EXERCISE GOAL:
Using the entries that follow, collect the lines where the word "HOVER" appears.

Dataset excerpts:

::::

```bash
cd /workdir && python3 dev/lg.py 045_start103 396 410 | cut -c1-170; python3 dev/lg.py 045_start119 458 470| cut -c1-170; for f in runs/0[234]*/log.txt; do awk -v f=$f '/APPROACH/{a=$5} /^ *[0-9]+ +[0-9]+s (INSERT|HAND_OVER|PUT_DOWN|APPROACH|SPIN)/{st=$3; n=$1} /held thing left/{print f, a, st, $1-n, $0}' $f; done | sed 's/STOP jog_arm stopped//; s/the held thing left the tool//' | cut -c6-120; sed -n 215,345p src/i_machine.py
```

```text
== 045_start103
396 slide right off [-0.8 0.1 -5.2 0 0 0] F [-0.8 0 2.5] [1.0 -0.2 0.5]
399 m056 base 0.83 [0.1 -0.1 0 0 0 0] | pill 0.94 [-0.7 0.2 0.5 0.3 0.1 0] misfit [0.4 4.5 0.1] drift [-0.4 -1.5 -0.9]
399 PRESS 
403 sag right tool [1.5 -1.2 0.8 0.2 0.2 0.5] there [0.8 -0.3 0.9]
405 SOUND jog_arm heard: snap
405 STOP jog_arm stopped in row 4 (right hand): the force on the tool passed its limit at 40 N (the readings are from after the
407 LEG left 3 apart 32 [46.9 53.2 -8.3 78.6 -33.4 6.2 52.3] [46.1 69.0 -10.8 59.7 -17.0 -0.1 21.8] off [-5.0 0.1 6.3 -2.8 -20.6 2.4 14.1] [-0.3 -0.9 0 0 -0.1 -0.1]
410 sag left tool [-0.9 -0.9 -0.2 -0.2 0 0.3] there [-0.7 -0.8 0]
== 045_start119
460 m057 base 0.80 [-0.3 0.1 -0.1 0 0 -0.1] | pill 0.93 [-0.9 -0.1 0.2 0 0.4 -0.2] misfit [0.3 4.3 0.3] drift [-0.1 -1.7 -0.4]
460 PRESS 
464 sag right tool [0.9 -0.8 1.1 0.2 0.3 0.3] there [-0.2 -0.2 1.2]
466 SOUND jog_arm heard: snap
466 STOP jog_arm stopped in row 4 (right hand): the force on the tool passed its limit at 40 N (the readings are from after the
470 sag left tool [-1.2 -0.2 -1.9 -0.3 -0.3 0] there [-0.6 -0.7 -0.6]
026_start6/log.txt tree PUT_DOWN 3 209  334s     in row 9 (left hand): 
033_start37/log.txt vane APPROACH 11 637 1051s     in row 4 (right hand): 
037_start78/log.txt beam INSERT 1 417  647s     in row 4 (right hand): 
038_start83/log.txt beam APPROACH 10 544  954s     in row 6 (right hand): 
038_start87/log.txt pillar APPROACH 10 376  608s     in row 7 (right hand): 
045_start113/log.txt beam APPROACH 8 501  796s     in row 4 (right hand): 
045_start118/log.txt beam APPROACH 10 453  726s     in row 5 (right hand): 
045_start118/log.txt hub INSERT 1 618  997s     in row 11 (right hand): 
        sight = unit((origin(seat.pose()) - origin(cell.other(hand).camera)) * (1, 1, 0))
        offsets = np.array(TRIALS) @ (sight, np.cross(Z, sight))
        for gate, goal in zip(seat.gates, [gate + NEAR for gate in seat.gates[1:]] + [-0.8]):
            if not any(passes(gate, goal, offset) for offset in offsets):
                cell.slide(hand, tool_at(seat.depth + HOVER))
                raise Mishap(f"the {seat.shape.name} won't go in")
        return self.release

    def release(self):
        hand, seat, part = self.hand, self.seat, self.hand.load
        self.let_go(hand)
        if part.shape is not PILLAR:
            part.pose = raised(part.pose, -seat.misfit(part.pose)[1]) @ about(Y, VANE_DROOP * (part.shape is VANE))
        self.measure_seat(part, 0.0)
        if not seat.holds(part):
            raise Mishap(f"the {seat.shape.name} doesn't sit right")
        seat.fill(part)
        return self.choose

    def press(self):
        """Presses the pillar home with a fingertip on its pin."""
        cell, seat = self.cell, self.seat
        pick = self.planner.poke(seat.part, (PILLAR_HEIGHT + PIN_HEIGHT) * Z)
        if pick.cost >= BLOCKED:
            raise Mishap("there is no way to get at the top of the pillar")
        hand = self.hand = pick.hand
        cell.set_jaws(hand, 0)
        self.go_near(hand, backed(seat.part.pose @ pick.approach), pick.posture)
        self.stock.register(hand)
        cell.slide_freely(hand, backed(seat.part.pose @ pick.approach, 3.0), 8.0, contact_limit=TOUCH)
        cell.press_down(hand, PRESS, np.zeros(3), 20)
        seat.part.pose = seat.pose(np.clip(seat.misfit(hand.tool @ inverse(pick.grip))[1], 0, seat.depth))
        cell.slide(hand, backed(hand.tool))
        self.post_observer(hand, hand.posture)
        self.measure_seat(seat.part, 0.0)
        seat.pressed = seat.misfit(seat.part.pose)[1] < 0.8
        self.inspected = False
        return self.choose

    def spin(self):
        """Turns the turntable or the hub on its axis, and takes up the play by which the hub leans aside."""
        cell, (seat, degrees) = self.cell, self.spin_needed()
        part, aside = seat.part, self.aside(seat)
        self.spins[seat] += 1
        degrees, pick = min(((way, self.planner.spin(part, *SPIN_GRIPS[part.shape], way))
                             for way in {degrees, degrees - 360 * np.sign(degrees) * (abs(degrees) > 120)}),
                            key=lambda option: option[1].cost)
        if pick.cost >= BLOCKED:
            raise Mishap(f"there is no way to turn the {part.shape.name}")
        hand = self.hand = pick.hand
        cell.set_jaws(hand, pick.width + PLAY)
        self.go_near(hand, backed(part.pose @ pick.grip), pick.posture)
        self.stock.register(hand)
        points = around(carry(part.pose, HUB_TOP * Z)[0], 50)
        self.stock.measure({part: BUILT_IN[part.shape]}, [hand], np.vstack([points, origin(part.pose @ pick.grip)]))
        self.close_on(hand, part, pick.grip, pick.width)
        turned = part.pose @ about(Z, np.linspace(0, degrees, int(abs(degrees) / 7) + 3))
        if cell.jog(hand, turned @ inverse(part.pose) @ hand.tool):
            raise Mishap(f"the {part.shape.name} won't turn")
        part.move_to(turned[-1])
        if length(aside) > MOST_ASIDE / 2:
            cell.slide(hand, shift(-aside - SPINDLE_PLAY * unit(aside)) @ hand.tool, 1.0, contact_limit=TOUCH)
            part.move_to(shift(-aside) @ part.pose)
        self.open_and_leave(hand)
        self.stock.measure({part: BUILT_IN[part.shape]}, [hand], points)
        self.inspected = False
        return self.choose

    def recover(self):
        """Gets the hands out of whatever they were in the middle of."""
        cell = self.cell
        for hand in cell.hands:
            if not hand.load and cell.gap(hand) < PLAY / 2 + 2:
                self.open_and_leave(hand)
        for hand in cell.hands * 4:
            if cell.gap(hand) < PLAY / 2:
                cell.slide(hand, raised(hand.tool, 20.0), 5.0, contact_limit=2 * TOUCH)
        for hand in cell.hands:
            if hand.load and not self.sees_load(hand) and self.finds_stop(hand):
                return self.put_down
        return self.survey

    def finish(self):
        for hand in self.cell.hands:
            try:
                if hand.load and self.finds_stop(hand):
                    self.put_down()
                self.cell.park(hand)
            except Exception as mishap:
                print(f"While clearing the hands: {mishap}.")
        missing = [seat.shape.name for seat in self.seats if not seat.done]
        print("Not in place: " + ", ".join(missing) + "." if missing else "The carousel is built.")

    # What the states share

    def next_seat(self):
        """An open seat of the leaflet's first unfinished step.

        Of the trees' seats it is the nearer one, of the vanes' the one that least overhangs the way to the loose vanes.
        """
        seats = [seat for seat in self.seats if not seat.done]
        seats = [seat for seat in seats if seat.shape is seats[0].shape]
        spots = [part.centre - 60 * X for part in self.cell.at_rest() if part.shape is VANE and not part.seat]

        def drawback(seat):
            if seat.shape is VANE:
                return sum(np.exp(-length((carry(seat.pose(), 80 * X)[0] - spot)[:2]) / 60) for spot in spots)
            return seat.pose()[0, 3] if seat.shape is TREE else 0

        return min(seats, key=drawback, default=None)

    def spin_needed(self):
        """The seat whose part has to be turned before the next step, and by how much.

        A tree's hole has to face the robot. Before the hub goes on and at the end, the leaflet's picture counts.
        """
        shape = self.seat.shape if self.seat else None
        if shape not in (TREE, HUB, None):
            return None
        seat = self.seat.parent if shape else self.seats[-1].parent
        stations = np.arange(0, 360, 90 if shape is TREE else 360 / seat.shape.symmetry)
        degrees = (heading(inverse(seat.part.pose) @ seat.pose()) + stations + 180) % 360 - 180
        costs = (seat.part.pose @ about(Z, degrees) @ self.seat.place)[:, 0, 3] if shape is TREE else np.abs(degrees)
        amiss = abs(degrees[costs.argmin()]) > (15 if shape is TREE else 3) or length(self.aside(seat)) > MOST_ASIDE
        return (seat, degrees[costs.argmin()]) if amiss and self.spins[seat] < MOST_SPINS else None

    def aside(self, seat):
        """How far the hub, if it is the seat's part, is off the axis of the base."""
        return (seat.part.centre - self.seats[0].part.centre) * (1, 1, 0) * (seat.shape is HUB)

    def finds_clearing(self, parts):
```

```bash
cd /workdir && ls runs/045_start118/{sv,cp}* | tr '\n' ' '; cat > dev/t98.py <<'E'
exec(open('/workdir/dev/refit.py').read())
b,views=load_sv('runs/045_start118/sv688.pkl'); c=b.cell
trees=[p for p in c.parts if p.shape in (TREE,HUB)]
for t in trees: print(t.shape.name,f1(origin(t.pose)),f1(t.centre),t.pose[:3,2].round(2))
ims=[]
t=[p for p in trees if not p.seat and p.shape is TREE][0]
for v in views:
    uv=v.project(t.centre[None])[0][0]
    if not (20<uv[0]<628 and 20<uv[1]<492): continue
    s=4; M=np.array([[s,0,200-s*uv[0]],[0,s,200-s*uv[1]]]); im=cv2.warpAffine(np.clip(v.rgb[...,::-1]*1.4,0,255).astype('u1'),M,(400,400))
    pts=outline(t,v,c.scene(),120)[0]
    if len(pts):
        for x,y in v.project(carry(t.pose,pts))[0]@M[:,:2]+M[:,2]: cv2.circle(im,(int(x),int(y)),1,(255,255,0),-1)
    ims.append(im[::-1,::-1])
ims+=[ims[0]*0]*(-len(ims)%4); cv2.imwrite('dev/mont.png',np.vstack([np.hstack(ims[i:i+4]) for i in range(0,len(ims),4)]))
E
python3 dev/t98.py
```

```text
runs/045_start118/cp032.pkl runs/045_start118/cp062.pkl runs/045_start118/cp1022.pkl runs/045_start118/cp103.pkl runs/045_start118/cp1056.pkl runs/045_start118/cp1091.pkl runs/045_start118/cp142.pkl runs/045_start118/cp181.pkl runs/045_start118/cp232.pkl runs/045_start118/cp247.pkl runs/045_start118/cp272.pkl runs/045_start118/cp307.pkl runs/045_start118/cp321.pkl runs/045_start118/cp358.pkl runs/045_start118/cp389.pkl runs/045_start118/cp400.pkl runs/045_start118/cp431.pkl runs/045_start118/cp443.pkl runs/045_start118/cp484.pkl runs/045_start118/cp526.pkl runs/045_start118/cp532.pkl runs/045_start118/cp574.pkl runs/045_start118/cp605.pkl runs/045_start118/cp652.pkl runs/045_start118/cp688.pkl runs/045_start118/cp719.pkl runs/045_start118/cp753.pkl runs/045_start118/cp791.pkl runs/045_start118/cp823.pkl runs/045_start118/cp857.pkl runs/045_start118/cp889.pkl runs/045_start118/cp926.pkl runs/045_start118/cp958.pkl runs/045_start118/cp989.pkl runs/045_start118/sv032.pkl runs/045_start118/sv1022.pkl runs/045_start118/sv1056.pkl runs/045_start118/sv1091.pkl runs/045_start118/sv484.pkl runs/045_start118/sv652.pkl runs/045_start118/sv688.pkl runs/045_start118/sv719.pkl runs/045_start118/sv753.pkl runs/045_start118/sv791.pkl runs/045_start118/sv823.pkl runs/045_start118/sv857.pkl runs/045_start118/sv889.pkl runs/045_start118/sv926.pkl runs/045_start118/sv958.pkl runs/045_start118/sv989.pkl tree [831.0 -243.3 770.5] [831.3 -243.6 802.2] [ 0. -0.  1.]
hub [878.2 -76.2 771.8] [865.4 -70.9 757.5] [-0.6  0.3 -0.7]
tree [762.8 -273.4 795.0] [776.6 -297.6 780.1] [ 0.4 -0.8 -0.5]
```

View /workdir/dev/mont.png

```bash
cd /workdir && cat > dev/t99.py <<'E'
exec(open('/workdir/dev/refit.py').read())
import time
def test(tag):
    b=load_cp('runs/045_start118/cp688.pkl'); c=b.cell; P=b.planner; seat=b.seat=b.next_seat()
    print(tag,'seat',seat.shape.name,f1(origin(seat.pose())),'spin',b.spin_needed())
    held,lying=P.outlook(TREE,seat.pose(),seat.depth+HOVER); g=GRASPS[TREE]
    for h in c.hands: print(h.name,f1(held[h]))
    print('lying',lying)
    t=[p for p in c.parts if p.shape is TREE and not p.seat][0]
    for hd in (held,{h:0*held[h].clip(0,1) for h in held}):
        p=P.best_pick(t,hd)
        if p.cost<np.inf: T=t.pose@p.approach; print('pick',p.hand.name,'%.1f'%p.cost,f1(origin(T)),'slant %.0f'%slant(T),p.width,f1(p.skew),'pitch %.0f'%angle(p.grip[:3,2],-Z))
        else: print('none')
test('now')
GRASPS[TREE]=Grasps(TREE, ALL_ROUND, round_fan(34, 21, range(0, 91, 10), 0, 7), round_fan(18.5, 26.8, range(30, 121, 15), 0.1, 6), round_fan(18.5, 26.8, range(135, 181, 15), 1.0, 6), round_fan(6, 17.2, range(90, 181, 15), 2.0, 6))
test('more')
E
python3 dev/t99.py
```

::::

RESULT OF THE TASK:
                cell.slide(hand, tool_at(seat.depth + HOVER))
    held,lying=P.outlook(TREE,seat.pose(),seat.depth+HOVER); g=GRASPS[TREE]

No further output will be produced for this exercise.